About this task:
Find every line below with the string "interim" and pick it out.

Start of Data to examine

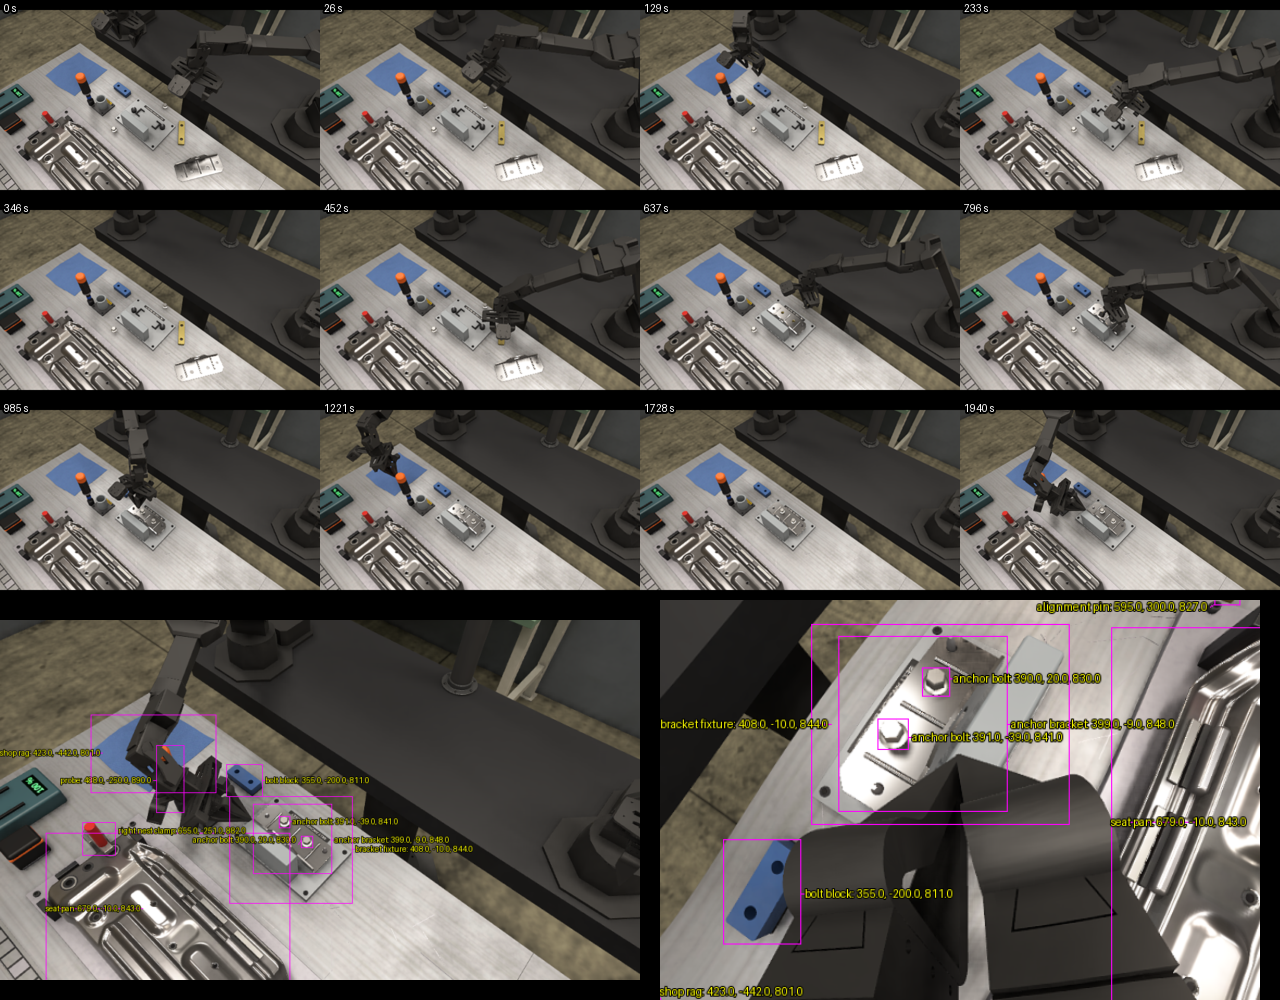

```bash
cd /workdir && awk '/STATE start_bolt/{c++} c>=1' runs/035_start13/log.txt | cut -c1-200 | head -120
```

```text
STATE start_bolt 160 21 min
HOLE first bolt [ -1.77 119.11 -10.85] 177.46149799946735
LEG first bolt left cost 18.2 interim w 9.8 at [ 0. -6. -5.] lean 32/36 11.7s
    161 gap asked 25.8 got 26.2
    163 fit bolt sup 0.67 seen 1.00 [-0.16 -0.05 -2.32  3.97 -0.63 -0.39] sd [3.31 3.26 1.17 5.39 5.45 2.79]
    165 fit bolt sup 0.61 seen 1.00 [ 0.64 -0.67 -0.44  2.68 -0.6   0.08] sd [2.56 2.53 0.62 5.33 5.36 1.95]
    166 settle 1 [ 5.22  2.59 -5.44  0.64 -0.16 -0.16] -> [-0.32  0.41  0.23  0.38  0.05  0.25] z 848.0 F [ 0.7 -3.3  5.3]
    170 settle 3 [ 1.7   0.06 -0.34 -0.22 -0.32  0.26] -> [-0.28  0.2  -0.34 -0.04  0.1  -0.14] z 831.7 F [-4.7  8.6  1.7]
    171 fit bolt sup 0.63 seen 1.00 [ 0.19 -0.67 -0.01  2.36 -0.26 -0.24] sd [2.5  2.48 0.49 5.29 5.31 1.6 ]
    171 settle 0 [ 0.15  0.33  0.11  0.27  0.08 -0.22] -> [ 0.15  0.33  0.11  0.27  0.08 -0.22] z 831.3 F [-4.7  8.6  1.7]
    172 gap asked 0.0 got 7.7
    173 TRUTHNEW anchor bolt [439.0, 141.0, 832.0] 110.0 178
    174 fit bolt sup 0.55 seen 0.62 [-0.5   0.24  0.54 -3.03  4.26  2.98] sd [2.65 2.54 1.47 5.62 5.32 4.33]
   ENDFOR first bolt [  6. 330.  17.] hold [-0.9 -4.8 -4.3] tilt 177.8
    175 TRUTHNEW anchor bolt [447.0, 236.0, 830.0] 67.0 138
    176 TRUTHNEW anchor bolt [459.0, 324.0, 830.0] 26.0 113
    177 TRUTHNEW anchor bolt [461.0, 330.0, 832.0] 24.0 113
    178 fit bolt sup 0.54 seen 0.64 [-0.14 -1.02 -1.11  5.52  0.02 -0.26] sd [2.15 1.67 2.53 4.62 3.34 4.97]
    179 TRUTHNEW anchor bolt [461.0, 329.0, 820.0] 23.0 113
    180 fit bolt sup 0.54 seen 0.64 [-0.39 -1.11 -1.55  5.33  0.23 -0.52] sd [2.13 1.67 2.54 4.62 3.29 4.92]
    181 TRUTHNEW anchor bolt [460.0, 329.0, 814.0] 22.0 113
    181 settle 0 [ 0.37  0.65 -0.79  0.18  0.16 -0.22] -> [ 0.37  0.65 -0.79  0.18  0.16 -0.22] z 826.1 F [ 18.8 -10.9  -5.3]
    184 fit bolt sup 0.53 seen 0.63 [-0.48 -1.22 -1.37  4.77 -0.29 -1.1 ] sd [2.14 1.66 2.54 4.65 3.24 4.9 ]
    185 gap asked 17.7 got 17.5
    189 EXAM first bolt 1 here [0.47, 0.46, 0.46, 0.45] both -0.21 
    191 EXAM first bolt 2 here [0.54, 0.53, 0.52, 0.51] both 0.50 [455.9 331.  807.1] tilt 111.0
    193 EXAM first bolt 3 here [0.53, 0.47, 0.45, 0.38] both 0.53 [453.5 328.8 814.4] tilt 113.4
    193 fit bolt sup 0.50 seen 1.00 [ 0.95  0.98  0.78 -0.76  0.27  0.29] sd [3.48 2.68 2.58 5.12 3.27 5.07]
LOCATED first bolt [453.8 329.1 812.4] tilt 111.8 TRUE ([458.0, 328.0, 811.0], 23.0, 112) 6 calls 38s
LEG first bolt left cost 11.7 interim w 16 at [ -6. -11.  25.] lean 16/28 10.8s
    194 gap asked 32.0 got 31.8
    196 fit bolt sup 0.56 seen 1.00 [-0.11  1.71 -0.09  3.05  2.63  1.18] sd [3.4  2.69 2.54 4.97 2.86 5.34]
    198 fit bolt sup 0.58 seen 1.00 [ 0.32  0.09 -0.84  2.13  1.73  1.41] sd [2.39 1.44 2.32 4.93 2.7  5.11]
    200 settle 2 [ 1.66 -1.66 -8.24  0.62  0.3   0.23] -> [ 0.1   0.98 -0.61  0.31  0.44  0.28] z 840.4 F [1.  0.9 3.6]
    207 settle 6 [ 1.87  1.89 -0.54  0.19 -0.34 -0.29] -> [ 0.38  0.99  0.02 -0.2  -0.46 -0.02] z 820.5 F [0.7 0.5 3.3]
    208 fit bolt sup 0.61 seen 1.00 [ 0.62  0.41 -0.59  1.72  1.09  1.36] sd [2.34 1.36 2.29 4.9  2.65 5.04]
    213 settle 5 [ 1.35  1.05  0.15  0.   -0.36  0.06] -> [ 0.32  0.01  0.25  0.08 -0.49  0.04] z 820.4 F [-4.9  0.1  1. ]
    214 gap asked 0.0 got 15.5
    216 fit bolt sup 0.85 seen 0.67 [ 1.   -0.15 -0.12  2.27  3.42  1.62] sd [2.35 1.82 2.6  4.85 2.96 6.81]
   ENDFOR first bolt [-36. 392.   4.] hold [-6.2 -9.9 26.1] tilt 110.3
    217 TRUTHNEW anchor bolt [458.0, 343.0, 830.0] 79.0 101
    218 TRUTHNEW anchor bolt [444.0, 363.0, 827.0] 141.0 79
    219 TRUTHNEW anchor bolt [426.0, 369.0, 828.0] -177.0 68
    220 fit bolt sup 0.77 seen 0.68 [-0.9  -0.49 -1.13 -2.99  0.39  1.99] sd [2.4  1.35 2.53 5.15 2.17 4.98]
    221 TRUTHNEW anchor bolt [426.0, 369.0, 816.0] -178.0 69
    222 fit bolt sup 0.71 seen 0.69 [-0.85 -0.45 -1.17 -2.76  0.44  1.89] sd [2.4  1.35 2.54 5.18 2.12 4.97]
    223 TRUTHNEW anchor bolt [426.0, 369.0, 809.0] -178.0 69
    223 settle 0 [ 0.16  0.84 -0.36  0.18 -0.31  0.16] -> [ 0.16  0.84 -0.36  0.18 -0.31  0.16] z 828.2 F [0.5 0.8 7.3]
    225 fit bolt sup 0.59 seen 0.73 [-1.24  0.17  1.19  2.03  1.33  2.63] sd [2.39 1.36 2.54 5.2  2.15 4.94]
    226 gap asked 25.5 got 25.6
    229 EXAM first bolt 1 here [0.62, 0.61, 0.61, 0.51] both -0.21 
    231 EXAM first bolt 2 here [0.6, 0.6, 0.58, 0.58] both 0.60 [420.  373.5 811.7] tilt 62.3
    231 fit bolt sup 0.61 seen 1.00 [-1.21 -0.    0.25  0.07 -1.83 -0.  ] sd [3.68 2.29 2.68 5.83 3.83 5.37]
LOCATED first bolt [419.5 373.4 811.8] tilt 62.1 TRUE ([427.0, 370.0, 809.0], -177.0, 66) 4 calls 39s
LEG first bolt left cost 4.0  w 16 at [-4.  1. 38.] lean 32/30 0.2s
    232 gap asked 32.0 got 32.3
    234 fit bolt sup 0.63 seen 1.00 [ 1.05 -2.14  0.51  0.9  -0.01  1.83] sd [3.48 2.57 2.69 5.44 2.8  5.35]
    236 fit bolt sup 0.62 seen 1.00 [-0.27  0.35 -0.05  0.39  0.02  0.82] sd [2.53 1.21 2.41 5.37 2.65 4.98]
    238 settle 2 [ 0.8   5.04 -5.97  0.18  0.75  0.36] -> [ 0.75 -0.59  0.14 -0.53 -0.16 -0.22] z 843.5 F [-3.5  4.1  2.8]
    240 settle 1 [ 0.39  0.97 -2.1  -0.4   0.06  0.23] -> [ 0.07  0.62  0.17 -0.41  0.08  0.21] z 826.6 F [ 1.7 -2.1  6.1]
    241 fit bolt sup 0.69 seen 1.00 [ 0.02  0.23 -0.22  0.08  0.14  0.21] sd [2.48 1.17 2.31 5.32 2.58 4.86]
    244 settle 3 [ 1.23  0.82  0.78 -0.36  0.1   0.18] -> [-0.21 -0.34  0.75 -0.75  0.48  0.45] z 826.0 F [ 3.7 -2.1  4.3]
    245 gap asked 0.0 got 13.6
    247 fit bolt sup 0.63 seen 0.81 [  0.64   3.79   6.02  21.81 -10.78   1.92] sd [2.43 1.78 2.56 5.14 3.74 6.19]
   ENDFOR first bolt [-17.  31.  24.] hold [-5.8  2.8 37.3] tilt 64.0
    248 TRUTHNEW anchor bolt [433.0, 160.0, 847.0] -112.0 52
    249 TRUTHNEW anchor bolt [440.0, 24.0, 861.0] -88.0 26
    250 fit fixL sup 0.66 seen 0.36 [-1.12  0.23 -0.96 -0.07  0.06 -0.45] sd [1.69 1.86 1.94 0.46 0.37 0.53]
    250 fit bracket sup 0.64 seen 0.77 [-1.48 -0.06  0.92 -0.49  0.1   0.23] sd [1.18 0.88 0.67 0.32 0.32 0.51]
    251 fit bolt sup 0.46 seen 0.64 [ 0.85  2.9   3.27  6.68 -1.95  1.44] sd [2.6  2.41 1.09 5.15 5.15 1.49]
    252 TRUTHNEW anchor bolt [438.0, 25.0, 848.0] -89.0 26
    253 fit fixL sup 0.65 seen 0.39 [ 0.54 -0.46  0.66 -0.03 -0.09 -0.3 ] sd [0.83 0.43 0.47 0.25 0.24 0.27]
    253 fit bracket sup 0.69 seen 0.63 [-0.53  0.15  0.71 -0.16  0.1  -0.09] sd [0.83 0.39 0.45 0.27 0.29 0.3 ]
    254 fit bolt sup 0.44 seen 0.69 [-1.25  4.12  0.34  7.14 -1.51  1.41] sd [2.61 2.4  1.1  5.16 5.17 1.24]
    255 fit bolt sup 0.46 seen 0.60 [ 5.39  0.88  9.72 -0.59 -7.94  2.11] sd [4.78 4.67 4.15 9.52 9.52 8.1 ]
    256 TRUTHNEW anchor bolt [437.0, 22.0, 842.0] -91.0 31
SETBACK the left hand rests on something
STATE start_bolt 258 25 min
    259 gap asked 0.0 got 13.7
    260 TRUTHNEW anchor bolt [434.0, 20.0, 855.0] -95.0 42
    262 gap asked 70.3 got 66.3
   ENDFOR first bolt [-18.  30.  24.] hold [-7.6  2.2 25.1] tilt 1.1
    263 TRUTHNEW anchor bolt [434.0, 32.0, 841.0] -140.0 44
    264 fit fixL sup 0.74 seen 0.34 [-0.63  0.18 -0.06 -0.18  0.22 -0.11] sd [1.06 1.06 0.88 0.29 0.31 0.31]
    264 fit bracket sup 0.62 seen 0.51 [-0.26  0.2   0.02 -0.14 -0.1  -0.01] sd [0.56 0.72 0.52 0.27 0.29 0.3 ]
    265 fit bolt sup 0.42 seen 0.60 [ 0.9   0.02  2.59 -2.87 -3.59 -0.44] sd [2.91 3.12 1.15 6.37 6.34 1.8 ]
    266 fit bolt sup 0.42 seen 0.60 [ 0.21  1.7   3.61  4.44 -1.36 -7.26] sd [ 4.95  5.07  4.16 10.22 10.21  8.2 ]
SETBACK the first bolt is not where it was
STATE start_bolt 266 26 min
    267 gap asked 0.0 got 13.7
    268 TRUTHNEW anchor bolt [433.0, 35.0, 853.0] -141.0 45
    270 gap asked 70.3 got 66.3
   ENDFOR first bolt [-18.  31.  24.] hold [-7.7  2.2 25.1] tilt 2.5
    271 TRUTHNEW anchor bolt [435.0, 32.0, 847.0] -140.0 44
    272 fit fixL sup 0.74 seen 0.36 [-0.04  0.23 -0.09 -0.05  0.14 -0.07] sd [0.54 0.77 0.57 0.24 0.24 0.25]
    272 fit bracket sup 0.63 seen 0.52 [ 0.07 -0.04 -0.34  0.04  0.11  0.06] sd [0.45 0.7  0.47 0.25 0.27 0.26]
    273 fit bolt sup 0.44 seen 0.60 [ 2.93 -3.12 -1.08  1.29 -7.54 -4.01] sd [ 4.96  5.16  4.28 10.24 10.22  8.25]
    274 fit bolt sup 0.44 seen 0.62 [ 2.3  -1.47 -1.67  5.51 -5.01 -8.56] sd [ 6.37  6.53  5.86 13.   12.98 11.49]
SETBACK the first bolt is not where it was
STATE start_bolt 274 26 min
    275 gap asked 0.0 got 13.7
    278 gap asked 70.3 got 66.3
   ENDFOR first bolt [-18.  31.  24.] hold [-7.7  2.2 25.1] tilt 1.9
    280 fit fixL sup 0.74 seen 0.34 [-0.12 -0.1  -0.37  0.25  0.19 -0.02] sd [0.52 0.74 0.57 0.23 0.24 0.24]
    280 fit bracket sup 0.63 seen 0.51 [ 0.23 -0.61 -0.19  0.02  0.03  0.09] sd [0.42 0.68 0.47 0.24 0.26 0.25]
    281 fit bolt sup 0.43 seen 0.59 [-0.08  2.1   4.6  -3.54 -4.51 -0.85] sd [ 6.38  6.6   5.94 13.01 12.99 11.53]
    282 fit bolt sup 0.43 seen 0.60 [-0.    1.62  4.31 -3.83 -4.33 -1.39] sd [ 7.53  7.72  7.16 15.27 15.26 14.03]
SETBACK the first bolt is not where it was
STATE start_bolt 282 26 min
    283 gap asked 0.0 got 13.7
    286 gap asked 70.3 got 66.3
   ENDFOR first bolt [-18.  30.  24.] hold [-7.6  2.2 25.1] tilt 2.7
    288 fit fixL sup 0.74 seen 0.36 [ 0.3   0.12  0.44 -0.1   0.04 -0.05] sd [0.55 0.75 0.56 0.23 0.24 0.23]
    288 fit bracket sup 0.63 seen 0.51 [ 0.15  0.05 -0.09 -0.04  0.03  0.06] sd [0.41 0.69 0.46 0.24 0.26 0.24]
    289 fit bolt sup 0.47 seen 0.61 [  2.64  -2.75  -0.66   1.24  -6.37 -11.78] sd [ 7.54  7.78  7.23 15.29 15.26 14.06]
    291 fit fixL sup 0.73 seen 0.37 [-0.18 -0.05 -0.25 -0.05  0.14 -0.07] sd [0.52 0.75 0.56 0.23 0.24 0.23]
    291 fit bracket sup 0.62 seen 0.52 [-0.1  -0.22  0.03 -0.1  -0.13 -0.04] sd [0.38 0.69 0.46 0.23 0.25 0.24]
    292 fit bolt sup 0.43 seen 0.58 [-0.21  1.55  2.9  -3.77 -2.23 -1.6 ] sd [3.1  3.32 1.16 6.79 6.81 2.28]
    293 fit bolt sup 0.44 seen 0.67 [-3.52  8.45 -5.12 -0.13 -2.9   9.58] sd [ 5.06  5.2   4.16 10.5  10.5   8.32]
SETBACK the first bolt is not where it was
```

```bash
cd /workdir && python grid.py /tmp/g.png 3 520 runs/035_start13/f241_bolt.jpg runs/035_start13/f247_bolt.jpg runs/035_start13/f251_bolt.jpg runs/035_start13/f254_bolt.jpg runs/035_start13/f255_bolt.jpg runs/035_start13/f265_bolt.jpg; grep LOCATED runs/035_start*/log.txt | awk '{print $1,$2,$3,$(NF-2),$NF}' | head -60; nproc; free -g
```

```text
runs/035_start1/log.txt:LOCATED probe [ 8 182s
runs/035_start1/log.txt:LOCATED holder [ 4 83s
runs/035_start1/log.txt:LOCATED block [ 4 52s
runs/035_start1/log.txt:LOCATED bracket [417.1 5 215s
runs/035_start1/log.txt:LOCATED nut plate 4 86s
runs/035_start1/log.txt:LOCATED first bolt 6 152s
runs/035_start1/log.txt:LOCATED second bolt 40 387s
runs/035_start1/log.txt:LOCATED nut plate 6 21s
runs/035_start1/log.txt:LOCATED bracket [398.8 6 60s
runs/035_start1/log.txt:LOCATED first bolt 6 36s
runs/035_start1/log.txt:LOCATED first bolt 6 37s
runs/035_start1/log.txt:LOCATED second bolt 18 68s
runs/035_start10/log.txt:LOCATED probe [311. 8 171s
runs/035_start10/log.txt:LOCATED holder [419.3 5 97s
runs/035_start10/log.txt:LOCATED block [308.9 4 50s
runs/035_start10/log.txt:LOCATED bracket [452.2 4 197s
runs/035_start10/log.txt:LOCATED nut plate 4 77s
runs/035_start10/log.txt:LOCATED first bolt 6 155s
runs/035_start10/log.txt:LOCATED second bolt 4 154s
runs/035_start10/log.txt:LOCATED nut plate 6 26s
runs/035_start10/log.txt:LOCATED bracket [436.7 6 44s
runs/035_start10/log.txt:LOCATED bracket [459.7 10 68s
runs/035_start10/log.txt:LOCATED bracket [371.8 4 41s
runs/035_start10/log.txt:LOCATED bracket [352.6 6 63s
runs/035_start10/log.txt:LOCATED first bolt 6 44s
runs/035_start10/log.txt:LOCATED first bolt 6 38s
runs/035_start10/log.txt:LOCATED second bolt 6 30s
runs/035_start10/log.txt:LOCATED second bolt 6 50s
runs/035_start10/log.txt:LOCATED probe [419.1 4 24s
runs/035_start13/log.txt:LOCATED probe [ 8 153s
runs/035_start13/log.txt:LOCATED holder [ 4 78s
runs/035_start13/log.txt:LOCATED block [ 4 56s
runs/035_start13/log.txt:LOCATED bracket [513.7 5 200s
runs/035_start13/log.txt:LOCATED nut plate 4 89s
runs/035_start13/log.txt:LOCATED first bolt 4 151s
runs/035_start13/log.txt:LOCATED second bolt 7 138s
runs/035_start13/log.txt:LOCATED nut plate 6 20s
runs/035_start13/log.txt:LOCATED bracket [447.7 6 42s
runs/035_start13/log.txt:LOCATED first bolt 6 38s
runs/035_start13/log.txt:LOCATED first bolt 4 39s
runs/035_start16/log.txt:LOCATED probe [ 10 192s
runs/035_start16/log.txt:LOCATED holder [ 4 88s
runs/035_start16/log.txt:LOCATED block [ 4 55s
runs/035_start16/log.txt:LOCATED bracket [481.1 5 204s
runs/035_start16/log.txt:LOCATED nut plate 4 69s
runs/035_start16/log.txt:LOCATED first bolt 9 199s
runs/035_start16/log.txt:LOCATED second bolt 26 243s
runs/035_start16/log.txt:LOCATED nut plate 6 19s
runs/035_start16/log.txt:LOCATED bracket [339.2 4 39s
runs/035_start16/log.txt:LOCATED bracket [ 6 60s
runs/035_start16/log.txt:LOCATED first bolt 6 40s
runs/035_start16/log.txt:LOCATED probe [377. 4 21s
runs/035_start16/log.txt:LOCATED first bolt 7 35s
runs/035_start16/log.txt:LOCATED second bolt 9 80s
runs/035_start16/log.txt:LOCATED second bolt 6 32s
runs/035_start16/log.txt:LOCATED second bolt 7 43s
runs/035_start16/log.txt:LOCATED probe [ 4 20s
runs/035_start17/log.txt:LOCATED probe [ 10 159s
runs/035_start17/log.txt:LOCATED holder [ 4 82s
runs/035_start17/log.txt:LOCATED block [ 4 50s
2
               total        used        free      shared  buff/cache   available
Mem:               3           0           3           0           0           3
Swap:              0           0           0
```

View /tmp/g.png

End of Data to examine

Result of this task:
LEG first bolt left cost 18.2 interim w 9.8 at [ 0. -6. -5.] lean 32/36 11.7s
LEG first bolt left cost 11.7 interim w 16 at [ -6. -11.  25.] lean 16/28 10.8s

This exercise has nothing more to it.